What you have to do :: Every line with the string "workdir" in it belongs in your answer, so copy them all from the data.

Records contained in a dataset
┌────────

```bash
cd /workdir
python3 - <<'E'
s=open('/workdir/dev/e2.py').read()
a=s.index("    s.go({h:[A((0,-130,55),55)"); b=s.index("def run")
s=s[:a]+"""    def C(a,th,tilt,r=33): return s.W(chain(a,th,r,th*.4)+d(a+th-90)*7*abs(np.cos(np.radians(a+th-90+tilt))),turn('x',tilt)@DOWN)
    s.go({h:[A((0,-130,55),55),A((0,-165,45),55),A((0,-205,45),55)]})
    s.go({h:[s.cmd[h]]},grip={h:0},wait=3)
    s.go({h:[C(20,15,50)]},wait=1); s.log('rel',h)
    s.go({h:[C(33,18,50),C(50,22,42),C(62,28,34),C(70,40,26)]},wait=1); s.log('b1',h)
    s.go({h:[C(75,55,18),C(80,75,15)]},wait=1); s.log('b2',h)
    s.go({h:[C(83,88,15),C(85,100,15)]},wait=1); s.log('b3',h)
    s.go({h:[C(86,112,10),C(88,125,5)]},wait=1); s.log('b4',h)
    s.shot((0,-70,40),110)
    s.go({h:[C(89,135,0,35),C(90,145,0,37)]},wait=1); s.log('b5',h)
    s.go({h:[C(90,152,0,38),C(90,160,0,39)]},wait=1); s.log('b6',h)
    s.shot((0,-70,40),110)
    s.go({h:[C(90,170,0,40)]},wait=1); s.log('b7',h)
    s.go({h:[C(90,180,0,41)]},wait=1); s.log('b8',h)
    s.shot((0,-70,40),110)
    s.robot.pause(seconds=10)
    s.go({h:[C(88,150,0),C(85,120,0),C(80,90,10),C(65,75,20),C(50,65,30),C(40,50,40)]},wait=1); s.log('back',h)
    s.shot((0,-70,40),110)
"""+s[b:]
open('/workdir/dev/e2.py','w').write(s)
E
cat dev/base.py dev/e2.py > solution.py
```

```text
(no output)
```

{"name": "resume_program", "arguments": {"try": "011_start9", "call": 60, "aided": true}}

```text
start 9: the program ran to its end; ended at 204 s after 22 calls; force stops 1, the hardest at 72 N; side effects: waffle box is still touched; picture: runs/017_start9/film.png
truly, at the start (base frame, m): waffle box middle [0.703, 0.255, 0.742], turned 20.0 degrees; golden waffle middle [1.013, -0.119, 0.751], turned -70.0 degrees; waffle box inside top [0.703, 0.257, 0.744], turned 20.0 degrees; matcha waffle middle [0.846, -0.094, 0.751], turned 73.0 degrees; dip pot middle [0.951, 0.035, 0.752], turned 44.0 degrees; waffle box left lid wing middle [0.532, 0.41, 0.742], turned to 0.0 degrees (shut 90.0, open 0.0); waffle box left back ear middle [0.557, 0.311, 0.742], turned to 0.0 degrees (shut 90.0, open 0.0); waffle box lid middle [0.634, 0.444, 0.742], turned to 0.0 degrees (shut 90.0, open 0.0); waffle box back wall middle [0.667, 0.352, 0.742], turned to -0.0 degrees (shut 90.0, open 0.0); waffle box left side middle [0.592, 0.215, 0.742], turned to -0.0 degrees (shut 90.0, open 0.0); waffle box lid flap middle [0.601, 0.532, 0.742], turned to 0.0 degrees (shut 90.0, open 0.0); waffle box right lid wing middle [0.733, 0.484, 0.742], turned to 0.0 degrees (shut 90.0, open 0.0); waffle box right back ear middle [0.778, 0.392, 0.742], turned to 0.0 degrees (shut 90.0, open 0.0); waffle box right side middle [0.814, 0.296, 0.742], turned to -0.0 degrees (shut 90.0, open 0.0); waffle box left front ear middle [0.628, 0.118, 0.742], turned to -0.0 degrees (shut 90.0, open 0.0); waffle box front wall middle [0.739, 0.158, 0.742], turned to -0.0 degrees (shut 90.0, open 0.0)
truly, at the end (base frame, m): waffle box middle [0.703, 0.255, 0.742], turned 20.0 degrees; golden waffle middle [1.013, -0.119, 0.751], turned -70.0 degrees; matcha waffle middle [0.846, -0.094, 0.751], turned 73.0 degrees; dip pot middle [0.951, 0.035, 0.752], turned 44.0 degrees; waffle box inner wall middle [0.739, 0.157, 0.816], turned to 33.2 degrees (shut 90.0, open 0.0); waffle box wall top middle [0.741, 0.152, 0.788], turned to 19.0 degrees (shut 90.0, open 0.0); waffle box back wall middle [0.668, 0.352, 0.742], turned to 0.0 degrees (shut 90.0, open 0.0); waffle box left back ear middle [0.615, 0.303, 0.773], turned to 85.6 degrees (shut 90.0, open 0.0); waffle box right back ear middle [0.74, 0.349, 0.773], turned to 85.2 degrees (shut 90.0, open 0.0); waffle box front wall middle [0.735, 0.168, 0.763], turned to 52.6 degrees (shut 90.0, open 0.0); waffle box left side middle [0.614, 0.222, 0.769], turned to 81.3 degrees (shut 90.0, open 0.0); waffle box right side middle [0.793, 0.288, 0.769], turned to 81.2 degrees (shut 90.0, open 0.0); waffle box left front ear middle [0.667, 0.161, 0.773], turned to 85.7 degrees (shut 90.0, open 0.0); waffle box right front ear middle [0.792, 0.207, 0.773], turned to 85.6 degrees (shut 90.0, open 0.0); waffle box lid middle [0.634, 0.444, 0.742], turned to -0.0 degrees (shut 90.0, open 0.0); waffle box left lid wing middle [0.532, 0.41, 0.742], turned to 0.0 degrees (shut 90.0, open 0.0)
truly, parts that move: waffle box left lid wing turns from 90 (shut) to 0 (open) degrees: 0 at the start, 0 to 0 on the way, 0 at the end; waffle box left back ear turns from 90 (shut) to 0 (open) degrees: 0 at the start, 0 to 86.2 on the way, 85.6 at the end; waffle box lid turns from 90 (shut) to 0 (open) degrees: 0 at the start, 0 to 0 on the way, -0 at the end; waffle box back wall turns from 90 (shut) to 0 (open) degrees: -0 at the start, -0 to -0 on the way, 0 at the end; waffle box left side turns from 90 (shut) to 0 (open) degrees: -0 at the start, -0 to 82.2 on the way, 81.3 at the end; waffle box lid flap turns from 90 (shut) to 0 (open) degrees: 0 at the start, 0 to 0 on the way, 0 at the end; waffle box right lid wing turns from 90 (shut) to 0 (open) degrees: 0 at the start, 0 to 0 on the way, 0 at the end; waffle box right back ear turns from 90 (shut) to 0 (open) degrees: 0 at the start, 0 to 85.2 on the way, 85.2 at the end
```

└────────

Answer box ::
cd /workdir
s=open('/workdir/dev/e2.py').read()
open('/workdir/dev/e2.py','w').write(s)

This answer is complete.